Since the NFL draft in April, labor issues have dominated football coverage. Rather than focusing on free agency, the most covered stories are the court battles in Minnesota. Like the NBA, there is a possibility of a shortened 2011 season.
While both leagues face similar problems, the reasons for each respective lockout are incredibly different.
The NFL is a world class business model. The owners consistently make money and the league's popularity is unrivaled in America. However, as with any business, no matter how successful, there is always an incentive to cut costs. Labor is a big cost.
The NBA, on the other hand, does not enjoy the league-wide profit margins of the NFL. Some teams lose money. Of course, it's hard to feel sympathy for owners when they're the ones who offer excessive contracts for role players and wannabe superstars.
As the owners and players in each league take their seats at the negotiating tables, a seat remains vacant: that of the fans. There are no unions or commissioners for the fans. We sit by and watch millionaires squabble over more money than most of us will ever have.
As horrible as it sounds, our concerns don't matter. Both leagues know that when the dust settles and games are played, people will watch. Not only will they watch, people will go to the stadiums, buy jerseys, spend their work day on ESPN.com and flock the sports books in Las Vegas.
In a capitalist society, the consumer wields enormous power. If you are consistently underwhelmed at McDonald's, you will start eating at Burger King. If you're Windows PC drives you crazy, you can buy a Mac. If you don't like your Chevy, you trade it in for a Ford. Every dollar spent is a vote cast.
With sports, the equation changes. If either league misses games, fans' outrage should dictate that they strike too. But we won't.
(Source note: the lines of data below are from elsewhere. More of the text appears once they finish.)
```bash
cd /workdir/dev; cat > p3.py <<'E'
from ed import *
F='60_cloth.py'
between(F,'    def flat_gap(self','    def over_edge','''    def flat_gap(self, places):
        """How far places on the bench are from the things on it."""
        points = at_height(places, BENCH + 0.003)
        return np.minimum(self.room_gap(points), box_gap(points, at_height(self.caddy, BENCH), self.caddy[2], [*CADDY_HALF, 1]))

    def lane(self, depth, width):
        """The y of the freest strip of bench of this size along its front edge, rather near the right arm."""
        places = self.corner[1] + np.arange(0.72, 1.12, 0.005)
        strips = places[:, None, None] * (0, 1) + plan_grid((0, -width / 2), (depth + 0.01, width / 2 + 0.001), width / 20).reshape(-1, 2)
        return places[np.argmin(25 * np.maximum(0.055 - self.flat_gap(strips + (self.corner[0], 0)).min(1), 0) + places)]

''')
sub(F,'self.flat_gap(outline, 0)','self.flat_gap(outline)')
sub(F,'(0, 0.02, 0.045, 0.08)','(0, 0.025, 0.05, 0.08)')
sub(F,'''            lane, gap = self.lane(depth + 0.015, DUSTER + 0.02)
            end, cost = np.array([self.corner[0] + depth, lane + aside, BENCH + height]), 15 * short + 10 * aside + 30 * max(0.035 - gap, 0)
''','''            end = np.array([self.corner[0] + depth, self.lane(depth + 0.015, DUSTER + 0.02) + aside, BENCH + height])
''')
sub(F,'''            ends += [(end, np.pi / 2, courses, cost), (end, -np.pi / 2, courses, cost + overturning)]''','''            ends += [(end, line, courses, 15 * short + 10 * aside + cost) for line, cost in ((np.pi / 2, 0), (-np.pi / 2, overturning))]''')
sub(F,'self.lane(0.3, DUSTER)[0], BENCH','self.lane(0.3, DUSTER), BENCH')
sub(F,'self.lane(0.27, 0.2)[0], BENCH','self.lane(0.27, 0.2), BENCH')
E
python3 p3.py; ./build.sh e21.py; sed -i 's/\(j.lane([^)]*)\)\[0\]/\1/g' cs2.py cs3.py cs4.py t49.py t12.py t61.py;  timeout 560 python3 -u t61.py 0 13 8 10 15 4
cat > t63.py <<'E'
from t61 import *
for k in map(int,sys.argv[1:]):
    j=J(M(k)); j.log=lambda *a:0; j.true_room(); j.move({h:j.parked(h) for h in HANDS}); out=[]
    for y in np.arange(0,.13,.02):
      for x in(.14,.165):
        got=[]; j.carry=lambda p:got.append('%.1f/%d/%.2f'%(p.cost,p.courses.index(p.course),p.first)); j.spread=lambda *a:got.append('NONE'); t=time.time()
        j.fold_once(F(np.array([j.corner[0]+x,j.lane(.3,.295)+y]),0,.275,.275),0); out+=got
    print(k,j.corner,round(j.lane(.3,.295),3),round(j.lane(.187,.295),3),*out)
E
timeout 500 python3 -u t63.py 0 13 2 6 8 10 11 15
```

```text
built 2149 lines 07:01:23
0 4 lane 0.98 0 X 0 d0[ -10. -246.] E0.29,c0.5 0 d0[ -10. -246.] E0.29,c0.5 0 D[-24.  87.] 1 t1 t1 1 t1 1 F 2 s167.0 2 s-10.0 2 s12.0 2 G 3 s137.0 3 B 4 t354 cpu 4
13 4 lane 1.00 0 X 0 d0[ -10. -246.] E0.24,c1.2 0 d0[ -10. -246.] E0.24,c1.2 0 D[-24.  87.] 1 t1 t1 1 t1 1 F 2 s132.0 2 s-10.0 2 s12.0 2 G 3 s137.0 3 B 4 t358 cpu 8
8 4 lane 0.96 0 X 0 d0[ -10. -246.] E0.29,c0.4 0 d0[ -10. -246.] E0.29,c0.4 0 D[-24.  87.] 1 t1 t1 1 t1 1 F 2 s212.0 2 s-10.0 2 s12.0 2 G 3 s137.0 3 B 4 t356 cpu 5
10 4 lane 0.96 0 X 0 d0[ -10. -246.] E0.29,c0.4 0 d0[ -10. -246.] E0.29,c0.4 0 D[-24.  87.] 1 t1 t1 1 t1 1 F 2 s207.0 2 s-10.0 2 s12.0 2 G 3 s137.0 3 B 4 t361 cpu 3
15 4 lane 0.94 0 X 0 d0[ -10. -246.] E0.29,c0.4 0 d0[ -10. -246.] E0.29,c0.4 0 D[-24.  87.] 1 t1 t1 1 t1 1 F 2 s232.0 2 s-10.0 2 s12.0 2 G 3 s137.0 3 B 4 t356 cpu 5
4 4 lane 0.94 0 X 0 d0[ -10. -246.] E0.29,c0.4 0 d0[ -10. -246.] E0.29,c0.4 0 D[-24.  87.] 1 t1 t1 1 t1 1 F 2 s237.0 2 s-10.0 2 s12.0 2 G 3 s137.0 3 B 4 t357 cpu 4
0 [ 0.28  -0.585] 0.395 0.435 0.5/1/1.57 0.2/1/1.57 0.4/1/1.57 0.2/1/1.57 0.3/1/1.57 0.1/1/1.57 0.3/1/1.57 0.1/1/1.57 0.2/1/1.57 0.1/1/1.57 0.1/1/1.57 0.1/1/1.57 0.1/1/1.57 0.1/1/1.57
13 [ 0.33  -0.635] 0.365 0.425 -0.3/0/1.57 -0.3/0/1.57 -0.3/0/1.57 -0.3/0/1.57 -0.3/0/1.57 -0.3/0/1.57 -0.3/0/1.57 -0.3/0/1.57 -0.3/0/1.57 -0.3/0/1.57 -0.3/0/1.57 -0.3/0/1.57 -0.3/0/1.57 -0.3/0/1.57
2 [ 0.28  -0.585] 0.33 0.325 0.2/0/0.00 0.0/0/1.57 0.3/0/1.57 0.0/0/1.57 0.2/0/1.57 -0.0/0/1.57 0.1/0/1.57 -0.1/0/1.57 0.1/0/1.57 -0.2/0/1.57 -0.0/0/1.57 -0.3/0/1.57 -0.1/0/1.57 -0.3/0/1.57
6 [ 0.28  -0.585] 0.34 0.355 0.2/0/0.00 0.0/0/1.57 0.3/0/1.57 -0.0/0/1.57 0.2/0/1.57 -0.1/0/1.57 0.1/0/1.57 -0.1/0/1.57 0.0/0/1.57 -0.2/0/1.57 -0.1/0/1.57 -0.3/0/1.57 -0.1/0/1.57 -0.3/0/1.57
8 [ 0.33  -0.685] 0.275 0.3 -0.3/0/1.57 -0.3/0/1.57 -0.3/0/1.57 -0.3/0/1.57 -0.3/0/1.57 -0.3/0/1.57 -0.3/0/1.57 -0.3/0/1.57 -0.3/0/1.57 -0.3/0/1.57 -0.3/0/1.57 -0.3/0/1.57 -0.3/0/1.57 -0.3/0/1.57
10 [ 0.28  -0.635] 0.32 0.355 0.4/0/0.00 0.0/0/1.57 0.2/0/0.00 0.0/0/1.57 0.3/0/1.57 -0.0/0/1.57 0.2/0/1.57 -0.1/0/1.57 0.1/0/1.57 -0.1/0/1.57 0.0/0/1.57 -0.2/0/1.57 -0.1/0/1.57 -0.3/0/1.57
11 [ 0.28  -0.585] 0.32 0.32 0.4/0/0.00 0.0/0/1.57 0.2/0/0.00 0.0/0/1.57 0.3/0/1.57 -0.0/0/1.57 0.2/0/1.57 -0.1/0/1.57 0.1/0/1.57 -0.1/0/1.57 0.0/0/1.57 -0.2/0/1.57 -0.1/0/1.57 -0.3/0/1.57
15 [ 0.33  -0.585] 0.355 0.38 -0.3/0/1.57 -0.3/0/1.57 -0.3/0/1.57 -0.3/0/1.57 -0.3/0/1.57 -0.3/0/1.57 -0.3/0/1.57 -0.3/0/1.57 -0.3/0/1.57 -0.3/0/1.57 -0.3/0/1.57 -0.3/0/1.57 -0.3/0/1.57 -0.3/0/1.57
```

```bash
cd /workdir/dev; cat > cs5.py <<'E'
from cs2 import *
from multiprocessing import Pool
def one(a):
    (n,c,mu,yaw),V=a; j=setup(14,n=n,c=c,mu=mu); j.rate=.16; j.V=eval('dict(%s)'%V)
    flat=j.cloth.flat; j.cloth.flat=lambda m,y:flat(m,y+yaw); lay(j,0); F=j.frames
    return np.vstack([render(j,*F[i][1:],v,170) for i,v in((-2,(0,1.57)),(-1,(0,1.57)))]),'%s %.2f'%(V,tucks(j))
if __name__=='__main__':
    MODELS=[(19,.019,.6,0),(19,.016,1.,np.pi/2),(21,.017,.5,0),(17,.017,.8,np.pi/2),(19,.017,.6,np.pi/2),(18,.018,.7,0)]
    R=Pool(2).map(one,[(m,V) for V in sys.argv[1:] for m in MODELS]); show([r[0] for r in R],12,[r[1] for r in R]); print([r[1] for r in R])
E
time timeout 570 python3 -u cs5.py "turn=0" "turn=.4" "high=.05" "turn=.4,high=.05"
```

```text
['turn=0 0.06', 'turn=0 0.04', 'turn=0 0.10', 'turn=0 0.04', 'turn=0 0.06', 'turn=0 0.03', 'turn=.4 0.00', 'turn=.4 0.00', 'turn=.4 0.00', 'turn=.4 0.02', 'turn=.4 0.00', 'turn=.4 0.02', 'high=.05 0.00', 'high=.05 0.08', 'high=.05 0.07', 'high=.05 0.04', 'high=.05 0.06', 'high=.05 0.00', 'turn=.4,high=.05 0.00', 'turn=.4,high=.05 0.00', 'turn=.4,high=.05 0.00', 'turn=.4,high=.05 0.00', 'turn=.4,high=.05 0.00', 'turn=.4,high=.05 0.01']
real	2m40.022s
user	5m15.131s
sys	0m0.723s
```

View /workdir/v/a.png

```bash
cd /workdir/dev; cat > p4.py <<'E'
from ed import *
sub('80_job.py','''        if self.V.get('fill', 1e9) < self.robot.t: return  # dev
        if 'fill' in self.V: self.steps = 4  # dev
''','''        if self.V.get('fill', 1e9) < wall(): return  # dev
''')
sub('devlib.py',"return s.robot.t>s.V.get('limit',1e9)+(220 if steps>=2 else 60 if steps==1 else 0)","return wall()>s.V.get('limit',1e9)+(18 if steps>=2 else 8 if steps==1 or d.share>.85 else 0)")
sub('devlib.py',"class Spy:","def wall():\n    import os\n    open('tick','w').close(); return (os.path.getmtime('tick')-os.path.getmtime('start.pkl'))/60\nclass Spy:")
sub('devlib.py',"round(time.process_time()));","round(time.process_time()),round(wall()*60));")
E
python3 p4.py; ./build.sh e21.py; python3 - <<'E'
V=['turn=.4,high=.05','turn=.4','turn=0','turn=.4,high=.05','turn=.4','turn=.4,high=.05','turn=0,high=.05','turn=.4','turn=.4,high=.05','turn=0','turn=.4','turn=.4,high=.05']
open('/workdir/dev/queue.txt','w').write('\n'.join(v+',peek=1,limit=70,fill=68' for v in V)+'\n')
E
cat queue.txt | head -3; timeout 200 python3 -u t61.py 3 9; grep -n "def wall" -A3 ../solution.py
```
The truth is, we love sports. As the power brokers in each league argue for weeks or months, we will just wait. When playing resumes, we will come back. When you love something, you don't want to be without it.
The owners know this. Maybe attendance and TV ratings will temporarily decline, but by each sports' playoffs they will be back to normal. Although the fans will be disgusted if a lockout drags on, eventually we will return. We always do.
We won't boycott either league. If we did, it'd be like the parable of the prodigal son. Except if the father, distraught after his son left, showed his displeasure by refusing to see him. No matter how much a person or thing may hurt you, if you love something, you want it in your life. Always.
I hope the NFL and NBA return as scheduled this fall. If they don't, I will be upset, but I will wait. When playing resumes, I will watch again. Maybe I shouldn't, but I'm too in love with sports.